These EPAS motors are not that useful in traction or continuous operation because they are only rated for short term operation, for steering assist, which on a road car is a very part time duty cycle.  The driver is also fairly limited in terms of continous current.  The large mosfet will be used as a primary power switch, to enable the power to the motor to be shut off for fail safe no matter what happens to the 3 phase driver itself.

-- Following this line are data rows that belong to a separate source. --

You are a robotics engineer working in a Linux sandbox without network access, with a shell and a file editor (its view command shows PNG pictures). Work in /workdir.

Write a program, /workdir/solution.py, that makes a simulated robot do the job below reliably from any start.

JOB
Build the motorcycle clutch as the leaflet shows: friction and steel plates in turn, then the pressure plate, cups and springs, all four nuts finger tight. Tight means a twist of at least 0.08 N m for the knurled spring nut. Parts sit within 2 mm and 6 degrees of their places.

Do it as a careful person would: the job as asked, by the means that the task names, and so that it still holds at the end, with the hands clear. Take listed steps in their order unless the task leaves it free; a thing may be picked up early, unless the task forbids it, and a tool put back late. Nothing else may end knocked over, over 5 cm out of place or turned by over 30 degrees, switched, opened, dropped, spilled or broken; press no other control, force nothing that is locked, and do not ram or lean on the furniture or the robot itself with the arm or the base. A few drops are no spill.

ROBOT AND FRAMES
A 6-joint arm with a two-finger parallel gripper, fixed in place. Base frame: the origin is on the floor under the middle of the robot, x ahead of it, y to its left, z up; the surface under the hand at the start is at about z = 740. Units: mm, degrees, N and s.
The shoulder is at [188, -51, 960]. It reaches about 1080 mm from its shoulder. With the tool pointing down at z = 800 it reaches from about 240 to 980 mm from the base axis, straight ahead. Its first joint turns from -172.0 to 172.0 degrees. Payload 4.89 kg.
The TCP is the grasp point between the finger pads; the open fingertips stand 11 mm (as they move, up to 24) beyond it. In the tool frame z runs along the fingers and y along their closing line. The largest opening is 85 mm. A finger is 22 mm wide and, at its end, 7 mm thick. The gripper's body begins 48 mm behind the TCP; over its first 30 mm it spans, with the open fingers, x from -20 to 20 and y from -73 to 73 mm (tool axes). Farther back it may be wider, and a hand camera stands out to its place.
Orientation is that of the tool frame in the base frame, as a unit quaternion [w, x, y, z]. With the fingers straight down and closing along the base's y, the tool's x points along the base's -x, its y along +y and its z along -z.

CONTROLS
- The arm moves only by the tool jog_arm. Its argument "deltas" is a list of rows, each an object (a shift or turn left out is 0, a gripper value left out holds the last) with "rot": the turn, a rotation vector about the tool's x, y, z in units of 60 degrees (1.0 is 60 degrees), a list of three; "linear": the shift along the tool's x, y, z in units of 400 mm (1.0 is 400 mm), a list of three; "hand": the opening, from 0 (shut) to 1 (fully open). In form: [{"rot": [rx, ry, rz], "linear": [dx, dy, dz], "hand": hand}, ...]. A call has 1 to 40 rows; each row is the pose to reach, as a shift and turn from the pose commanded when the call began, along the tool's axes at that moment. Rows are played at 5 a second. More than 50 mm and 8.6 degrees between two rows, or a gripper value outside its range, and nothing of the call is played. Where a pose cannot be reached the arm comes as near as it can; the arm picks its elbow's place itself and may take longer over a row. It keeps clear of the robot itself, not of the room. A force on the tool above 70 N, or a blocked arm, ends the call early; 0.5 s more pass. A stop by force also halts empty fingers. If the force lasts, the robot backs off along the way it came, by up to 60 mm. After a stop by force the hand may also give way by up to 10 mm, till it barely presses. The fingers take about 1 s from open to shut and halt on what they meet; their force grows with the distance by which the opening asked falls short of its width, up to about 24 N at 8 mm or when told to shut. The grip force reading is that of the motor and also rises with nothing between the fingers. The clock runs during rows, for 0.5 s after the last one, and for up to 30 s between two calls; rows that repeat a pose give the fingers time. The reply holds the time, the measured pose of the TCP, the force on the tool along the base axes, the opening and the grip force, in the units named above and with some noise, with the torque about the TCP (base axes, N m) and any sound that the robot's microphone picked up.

As steering systems as "safety critical" they tend to include dual switching capability and often dul processors, with one operating as a equizzer / monitor to check the performance of the system is appropriate.

It will definitely be CAN controlled, but the majority of the functionality is within the embedded micro, and the assistance and inertia negation functionality is hard baked into that device.  EPAS racks typically include a column torque sensor which is an analogue or phase shift device to indicate to the control micro how much torque needs to be applies by the rack mounted motor.

The motors are pretty high performance and low inertia, but as mentioned have a poor thermal co-effiicient, but you may have more headroom in your application because these systems are validated to run in a 85 degC engine bay and still meet their performance targets.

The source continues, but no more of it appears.